Blood of the Dragon (D101-022)

This is weird because it’s currently in limbo, yet it is one of my best-received things.

It originally came out in 2013 as a stretch goal for the Crypts and Things 1st Edition Indie Go-Go crowdfunding campaign. Writing it was like pulling teeth because it was the first adventure module for C&T, and I wanted to get it perfect.

It was well received and received a positive review at the infamously hard-to-leasing Ten Foot Pole site.

Then it was pulled from publication since it was going to be reissued as part of the C&T Remastered Kickstarter in 2015. It’s now currently residing as part of the adventure compilation Under Dark Spires, which Kickstarter funded, due out this year.

The Company (D101-019)

The Company

This one was OpenQuest Modern. Around the early 2010s, when OQ had been out for a while,  one of the regulars posted about using OQ mashed up with D20 Modern SRD to create a secret service vs Cthulhu game on our forum. I said nope on that one for many reasons, and I realised that I was enjoying all manner of Modern Day thrillers and had no roleplaying outlet.  So I put out the call for someone to turn the OQ SRD into OQ Modern, and Rik Kershaw Moore answered the call. About 12 months later, The Company was the result. Published on 13/04/2012, as a softcover/hardcover and pdf via Lulu.com

The game is centred firmly around a fictional UK Private Military Contractor, a modern-day mercenary company that recruit primarily from ex-UK Armed Forces and with a Royal Charter to provide military services in response to falling numbers of UK armed forces.

In many ways, the Company is my favourite of the early trio of OQ games, completed by OQ 1-2 (Fantasy) and River of Heaven (Sci-Fi). I ran some fun convention games.
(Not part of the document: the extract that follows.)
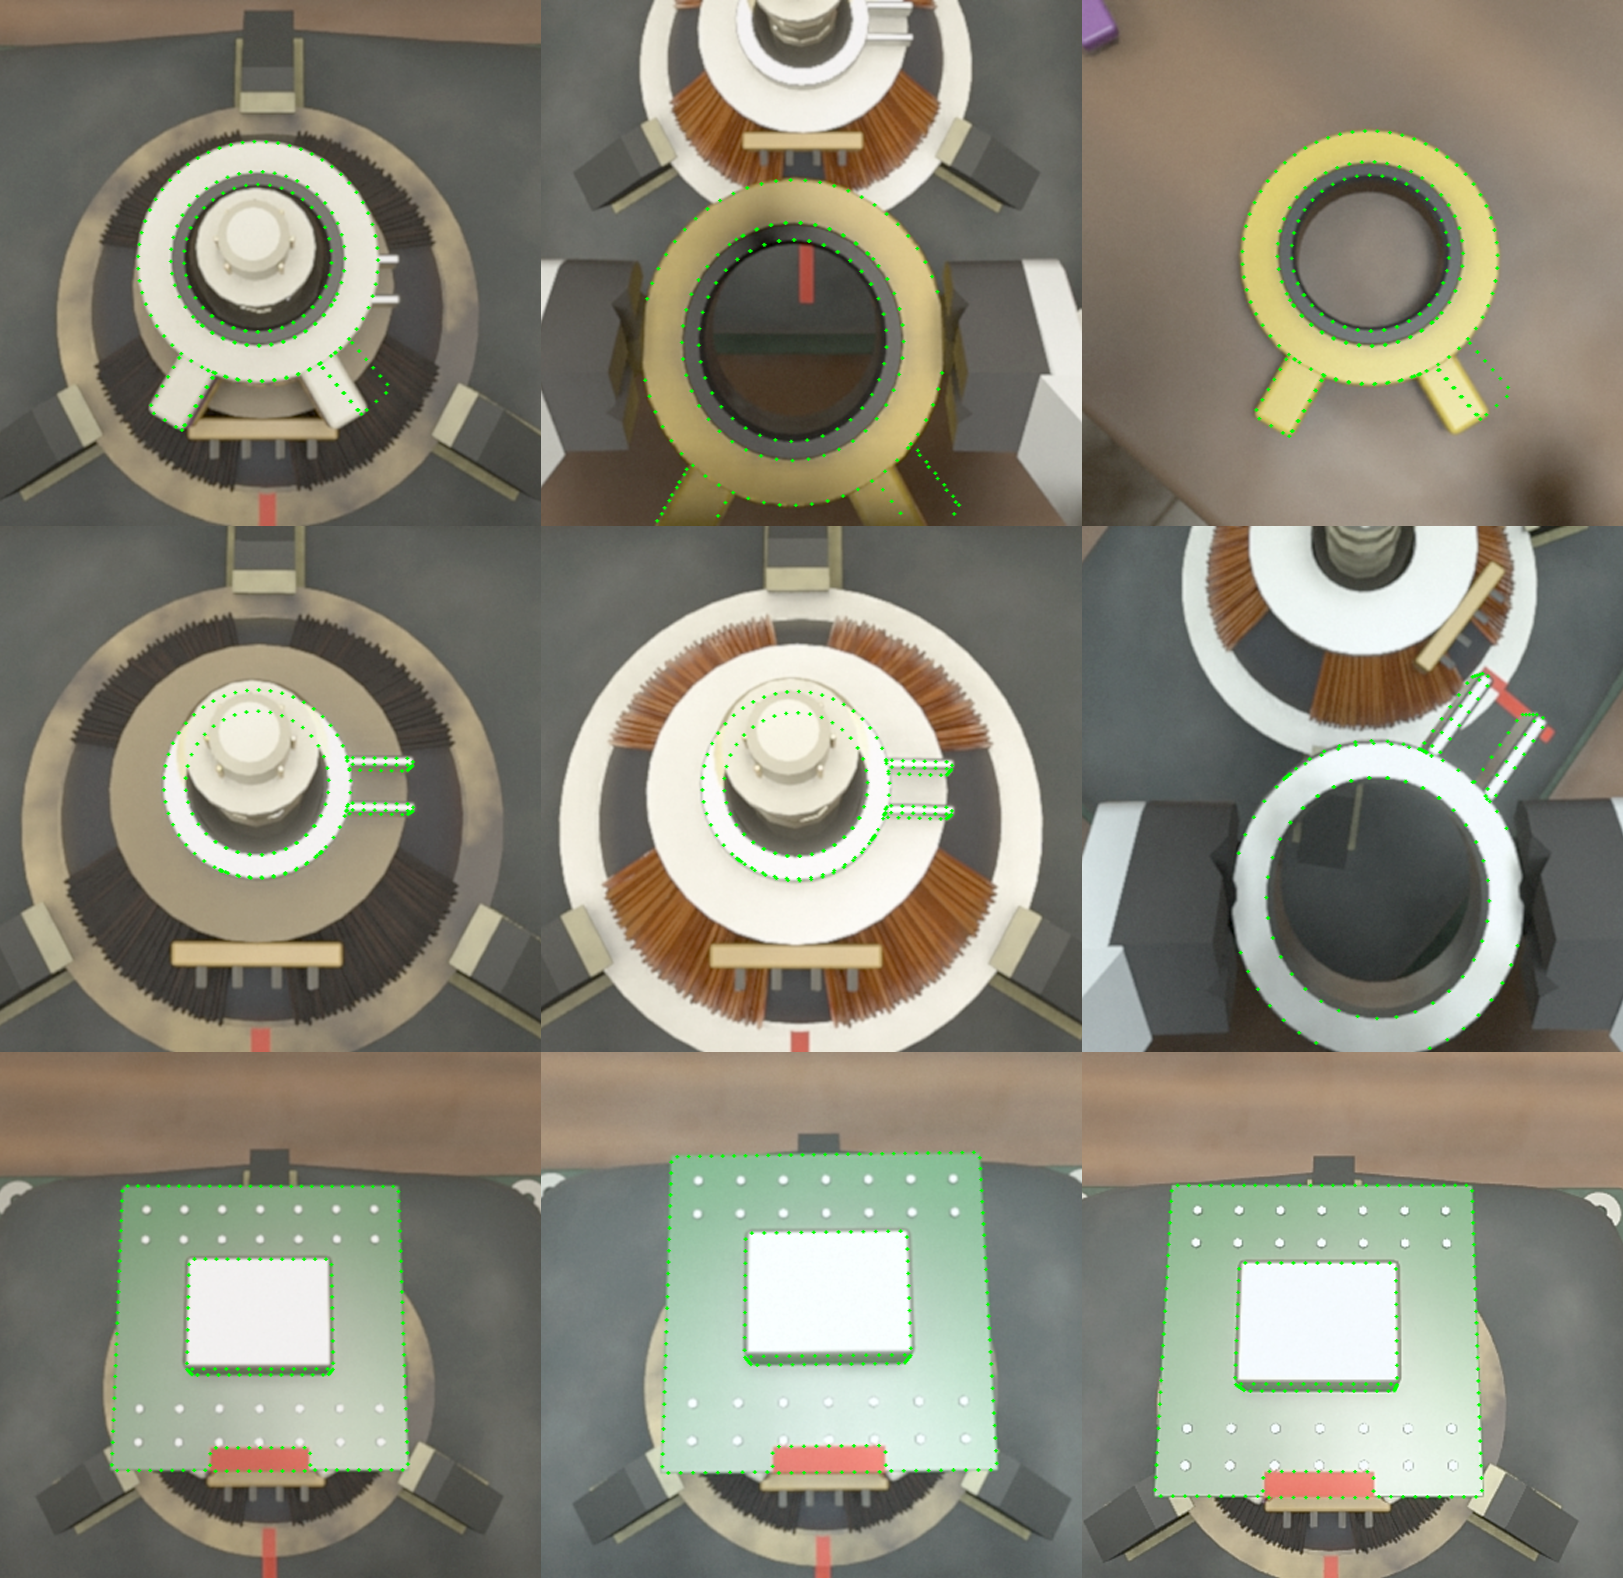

Operation Mudbrick, where operatives guard an archaeological team in the ancient city of UR post-Gulf War 2, and Operation Camphor, where the team reclaims a recording device left by a spy working for The Company that had been left in the Lockheed Sea Shadow, which was now floating inside the hull of a converted cargo ship in one of the US Fleet Arm fleets, moored off the coast of California. In many ways, the scenarios I ran for The Company, although based on real-life situations, were more fantastic and eye-opening than the weirdest fantasy adventures I’ve written.

While the Company was a good steady seller over the years, I never got beyond publishing the core rulebook, even though there was an adventure book and companion written because its principal author – Rik – suddenly left the hobby.  The main rulebook finally went out of print at the end of the OQ3 Kickstarter back in October 2020.

One day, I hope to bring back The Company for OQ 3, but it will be a slightly different set-up, with a different name (Modern Operations is the current favourite).

Update: Inspired by the nostalgia this post brought up, and with my interest piqued as a Game Designer, I’ve started working on the spiritual successor to the Company, Modern Operations.